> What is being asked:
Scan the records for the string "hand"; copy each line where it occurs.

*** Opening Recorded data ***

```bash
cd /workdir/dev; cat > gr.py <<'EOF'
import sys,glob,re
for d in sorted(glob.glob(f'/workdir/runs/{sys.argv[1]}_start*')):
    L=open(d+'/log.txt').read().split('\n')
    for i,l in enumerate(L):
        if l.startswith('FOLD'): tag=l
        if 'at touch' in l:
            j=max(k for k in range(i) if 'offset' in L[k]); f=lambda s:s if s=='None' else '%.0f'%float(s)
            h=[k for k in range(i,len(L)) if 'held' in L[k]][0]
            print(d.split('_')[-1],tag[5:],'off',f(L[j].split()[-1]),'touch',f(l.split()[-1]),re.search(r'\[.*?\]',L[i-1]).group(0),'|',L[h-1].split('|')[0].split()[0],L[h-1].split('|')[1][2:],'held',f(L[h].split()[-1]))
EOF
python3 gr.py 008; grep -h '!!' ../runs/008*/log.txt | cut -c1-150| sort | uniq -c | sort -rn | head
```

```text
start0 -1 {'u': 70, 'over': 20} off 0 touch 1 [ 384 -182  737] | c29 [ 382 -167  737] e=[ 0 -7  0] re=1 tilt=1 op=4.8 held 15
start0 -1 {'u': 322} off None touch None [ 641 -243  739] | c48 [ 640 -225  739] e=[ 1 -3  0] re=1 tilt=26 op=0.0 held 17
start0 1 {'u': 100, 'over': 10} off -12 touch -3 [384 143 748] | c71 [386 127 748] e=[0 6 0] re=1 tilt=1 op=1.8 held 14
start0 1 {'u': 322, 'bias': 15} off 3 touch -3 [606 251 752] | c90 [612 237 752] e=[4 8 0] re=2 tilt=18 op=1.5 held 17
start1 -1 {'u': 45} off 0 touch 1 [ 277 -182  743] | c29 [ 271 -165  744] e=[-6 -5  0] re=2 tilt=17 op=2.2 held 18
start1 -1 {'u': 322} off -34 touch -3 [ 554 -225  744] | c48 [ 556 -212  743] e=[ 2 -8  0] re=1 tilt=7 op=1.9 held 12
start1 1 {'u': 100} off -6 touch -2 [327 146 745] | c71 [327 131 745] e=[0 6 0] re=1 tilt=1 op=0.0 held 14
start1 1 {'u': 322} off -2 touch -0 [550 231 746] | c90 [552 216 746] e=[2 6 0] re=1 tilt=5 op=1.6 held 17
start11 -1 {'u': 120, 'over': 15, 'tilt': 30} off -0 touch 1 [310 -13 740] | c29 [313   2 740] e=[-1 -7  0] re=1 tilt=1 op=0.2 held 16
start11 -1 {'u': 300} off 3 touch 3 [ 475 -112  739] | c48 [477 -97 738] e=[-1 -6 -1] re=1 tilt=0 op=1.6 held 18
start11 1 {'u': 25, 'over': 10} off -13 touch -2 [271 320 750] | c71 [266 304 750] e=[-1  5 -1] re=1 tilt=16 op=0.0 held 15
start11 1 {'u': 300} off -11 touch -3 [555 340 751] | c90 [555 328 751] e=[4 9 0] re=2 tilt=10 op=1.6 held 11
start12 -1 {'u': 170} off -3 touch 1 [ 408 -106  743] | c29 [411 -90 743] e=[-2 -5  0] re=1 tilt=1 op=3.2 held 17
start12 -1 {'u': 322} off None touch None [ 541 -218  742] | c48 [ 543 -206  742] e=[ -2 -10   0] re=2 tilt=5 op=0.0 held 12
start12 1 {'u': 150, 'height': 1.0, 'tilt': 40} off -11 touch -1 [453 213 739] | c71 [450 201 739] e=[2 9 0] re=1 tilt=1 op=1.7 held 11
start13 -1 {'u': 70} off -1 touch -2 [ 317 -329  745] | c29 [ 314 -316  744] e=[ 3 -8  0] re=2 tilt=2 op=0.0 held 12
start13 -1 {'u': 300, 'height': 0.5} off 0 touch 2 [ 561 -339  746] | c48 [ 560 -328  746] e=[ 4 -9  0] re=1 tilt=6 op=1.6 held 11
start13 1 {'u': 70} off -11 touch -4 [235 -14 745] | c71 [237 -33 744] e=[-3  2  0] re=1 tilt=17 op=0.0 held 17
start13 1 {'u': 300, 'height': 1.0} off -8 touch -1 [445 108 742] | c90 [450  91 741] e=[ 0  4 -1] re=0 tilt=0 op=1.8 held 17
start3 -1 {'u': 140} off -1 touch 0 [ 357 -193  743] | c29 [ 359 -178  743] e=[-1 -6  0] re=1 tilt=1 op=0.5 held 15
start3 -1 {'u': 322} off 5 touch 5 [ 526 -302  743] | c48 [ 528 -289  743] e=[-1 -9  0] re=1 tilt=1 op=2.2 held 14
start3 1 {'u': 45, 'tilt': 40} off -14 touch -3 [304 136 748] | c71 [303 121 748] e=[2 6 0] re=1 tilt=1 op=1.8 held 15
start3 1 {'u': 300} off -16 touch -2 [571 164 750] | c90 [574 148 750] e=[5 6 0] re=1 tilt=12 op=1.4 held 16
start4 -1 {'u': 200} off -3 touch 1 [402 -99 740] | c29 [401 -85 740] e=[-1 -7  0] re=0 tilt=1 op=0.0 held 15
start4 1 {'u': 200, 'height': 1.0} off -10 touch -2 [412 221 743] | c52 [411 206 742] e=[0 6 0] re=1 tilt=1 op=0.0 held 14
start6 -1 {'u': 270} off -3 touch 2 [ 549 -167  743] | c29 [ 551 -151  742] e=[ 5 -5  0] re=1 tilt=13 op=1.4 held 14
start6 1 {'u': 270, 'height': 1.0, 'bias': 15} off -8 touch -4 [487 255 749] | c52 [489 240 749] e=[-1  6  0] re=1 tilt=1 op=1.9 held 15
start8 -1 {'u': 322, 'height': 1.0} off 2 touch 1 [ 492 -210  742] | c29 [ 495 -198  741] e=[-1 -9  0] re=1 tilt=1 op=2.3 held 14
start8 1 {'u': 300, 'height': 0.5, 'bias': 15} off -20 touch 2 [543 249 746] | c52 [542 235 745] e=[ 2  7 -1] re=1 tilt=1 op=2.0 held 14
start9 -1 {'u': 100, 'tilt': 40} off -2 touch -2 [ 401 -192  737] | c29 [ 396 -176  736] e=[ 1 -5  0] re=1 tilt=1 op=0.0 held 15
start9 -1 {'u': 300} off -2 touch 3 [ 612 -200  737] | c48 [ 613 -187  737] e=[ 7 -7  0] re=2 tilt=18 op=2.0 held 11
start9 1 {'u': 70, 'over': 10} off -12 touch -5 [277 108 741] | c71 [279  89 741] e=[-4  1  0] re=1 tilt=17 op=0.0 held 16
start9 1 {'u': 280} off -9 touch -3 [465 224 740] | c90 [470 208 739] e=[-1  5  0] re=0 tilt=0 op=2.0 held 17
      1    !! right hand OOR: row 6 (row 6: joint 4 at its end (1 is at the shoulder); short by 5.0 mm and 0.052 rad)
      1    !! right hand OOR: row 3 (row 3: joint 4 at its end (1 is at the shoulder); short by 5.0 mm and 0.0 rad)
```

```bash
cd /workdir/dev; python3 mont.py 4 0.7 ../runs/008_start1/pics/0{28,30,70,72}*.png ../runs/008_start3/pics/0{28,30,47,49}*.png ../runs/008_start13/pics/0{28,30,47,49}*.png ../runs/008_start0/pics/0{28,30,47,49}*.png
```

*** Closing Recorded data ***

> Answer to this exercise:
      1    !! right hand OOR: row 6 (row 6: joint 4 at its end (1 is at the shoulder); short by 5.0 mm and 0.052 rad)
      1    !! right hand OOR: row 3 (row 3: joint 4 at its end (1 is at the shoulder); short by 5.0 mm and 0.0 rad)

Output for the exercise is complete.